Jean Jaurès, Discours à la chambre (1895)

modifier
Le capitalisme porte en lui la guerre comme la nuée porte l'orage.
  • Cette citation est en fait une reformulation issue du discours de Jaurès à la Chambre en 1895 (voir la citation complète).
  • Démocratie, Georges Marchais, éd. sociales, 1990  (ISBN 2209063256), p. 141


Le capitalisme est un être particulièrement rusé doté d'un tas de qualités dont la plus remarquable à mes yeux est un manque absolu de vergogne. A ses yeux, rien n'est saint, rien n'est sacré ; pas plus l'heure de la mort que le jour du jugement, la maison de deuil ou la tente de l'exil, la chevalerie ou le patriotisme, la féminité ou le veuvage ; rien n'échappe à ses sales petits tripatouillages. Tout ce qui compte pour lui, c'est de mettre au régime celui qui travaille afin de lui faire rendre le maximum. Et tout comme on voit des collecteurs d'impôts glisser un pied insolent dans l'embrasure de la porte du taudis où ils ont affaire, les capitalistes, eux, sont toujours prêts à enfoncer un coin boueux partout où il se trouve une fente dans une maisonnée en train de se fissurer ou une fêlure dans un cœur en train de se briser.
  • Utopie des usuriers, G.K. Chesterton, éd. éditions de l'Homme Nouveau, 2010  (ISBN 978-2-915988-31-4), p. 80


Si la raison et le bon sens, le jugement et le discernement sont des termes qui signifient encore quelque chose, je dirai que la capitalisme est insane. Je ne dirai pas à M. Rockefeller : « Je suis un rebelle. » Je lui dirai : « Je suis un homme respectable et vous pas. »
  • Utopie des usuriers, G.K. Chesterton, éd. éditions de l'Homme Nouveau, 2010  (ISBN 978-2-915988-31-4), p. 86


Et nous avons fini par nous apercevoir que le capitalisme ne sait pas plus écrire qu'il ne sait se battre, prier, se marier, faire une plaisanterie ou tout autre chose profondément humaine.
  • Utopie des usuriers, G.K. Chesterton, éd. éditions de l'Homme Nouveau, 2010  (ISBN 978-2-915988-31-4), p. 181


Quand je dis : « Capitalisme », j'entends communément quelque chose qui peut s'exprimer de la façon suivante : un ensemble de conditions économiques permettant à une classe de capitalistes, facilement reconnaissable et relativement restreinte, entre les mains de laquelle est concentrée une si grande portion du capital que la grande majorité des citoyens se voit contrainte de servir ces capitalistes en échange d'un salaire.
  • Plaidoyer pour une propriété anticapitaliste (1926), G.K. Chesterton, éd. éditions de l'Homme Nouveau, 2010  (ISBN 978-2-915988-28-4), p. 15


Pour une personne saine d'esprit, le problème de la concentration capitaliste relève du droit criminel pour ne pas dire de la démence criminelle.
  • Plaidoyer pour une propriété anticapitaliste (1926), G.K. Chesterton, éd. éditions de l'Homme Nouveau, 2010  (ISBN 978-2-915988-28-4), p. 96


David Thesmar et Augustin Landier, Le Grand méchant marché, (2007)

modifier
Cette nouvelle pensée unique qu'est la révolte contre le « grand méchant loup » du libéralisme financier résiste mal à la confrontation aux faits.

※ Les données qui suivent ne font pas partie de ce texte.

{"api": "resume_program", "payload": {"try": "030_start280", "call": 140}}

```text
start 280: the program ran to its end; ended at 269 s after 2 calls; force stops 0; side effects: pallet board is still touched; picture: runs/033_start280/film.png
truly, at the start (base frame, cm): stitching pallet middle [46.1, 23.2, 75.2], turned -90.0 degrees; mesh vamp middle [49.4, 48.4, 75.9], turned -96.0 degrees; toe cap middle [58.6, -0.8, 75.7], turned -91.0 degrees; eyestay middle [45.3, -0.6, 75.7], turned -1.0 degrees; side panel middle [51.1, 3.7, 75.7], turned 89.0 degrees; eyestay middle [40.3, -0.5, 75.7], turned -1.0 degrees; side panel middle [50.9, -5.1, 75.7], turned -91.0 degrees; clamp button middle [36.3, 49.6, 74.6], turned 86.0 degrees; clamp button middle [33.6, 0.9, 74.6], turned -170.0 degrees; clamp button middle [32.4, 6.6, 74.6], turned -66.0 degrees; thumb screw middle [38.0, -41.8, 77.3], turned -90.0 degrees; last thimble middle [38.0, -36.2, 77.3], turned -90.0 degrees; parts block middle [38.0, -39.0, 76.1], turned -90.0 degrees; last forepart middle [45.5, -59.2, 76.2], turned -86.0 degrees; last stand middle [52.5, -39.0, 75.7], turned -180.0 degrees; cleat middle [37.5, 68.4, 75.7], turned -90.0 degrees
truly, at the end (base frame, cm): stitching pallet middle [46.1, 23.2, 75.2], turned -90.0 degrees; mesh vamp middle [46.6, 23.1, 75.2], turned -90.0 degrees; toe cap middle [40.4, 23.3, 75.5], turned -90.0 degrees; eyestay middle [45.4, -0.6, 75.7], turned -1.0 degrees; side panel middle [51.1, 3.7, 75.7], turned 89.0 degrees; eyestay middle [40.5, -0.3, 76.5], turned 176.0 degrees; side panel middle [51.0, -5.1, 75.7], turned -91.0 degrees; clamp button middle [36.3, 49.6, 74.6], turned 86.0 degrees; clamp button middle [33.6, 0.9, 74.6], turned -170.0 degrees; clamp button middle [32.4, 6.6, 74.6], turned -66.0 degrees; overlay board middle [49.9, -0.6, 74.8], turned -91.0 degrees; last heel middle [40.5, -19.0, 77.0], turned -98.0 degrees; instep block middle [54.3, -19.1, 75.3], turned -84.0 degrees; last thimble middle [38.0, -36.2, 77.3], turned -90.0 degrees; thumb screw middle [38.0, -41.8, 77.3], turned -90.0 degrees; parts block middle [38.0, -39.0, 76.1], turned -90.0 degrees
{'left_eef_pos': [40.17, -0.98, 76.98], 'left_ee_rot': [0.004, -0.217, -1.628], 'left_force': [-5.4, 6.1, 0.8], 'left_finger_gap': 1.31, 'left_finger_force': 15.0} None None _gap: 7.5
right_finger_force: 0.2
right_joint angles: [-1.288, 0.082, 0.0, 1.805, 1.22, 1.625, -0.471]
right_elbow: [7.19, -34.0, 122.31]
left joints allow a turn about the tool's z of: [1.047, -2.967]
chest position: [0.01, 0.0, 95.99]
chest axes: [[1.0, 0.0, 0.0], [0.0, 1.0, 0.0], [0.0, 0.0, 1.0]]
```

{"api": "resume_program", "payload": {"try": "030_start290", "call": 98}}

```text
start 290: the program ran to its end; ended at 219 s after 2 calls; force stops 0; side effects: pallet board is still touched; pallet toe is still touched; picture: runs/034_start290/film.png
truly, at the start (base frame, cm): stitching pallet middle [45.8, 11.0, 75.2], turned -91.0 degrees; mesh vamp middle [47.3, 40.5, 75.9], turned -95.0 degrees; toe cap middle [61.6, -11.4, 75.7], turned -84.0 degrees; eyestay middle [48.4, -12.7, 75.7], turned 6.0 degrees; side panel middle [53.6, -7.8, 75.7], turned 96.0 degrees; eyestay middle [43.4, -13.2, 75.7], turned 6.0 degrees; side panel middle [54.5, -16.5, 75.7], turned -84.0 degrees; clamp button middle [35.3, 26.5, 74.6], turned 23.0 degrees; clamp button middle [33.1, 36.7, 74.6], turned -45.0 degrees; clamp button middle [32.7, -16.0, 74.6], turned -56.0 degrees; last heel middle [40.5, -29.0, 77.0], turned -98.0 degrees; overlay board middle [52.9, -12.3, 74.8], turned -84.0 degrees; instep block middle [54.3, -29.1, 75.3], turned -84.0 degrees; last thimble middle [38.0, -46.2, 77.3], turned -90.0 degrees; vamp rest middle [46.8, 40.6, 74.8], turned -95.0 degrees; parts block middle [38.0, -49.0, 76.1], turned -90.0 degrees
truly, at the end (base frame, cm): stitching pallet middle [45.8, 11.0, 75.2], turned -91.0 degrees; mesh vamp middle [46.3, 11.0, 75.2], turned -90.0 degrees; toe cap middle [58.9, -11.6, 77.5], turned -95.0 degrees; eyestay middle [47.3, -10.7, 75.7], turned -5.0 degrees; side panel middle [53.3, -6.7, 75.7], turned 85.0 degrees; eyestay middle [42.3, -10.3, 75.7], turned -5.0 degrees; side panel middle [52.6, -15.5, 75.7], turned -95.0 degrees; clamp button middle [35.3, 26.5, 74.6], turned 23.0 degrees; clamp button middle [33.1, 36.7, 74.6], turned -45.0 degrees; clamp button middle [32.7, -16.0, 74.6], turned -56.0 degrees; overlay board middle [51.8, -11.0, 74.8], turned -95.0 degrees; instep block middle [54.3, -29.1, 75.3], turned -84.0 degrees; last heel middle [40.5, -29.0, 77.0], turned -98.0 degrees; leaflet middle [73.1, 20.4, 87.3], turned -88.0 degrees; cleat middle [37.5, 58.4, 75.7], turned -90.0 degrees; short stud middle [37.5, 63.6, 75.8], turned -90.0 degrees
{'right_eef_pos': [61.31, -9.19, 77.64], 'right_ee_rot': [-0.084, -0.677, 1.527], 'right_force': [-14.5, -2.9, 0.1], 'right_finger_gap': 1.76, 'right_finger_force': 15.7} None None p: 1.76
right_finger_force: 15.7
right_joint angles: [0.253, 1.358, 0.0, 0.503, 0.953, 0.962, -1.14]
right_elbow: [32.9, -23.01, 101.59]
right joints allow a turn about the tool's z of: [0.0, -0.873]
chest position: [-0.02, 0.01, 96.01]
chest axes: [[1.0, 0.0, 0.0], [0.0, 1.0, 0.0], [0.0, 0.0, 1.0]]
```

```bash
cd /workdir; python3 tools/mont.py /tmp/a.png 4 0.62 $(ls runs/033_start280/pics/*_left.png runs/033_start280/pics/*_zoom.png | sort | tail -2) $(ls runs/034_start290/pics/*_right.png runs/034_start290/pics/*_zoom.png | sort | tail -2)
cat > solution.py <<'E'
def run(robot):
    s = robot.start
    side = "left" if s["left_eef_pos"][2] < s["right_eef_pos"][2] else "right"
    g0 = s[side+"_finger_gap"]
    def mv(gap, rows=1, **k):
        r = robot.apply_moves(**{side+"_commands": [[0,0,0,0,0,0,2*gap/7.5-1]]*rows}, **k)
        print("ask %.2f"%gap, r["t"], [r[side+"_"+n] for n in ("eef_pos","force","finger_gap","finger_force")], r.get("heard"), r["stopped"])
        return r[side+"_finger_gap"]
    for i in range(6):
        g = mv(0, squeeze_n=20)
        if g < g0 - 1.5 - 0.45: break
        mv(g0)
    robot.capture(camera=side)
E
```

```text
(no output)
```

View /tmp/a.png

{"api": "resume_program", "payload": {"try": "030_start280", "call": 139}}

Le capitalisme financier n'est pas l'instrument du vieux conflit capital-travail qui hante le débat politique depuis plus d'un siècle. [..] Le capitalisme actionnarial n'induit pas non plus la myopie industrielle pour laquelle on le blâme, mais permet au contraire le financement de projets de très longue haleine. De manière générale, le constant quantitatif est univoque : la finance est l'amie de l'emploi, pas son fossoyeur.
  • Le grand méchant marché, décryptage d'un fantasme français, Augustin Landier et David Thesmar, éd. Flammarion, 2007, chap. introduction, p. 8-9


Georges Bataille, La Part maudite (1949)

modifier
… je puis dire du calvinisme ayant le capitalisme pour conséquence qu’il annonce un problème fondamental : comment l’homme pourrait-il se trouver – ou se retrouver – puisque l’action, à laquelle l’engage de quelque façon la recherche est justement ce qui l’éloigne de lui-même ?
  • La Part maudite précédé de La Notion de dépense (1949), Georges Bataille, éd. Éditions de Minuit, coll. « Critique », 2003  (ISBN 2-7073-0181-7), p. 167


Maurice G. Dantec, Le Théâtre des opérations (2002)

modifier
Le capitalisme est le système d'exploitation dont l'homme est l'ordinateur.
  • Le Théâtre des opérations (2000), Maurice G. Dantec, éd. Gallimard, coll. « Folio », 2002, p. 223


Le capitalisme fut d'abord une théorie du fonctionnement de l'économie. Cette théorie était à la fois descriptive et prescriptive [...]. Peu à peu, cependant, le capitalisme devint bien plus qu'une simple doctrine économique : il comprend désormais une éthique, un ensemble de doctrines sur la façon dont les individus doivent se conduire, éduquer leurs enfants et même penser. Son principal dogme est que la croissance économique est le bien suprême, parce que tout le reste en dépend : la justice, la liberté et même le bonheur.


Tel était le cercle magique du capitalisme impérial : crédit finançant les découvertes, découvertes menant aux colonies, colonies rapportant des profits, profits alimentant la confiance, et confiance se traduisant en davantage de crédit.


Tel est bien le plus gros défaut du capitalisme de marché. Il ne saurait assurer que les profits sont acquis ou distribués de manière équitable. Bien au contraire, la soif de profit et de production empêche de voir tout ce qui pourrait s'opposer à elle. Quand la croissance devient un bien suprême, sans aucune considération éthique pour la freiner, elle risque fort de mener à la catastrophe.


Corinne Maier, Bonjour paresse, (2004)

modifier
Il est vrai que bouger est l'impératif catégorique d'un capitalisme dont la finalité est de rendre l'inutile à la fois indispensable et frelaté, et ce le plus vite possible.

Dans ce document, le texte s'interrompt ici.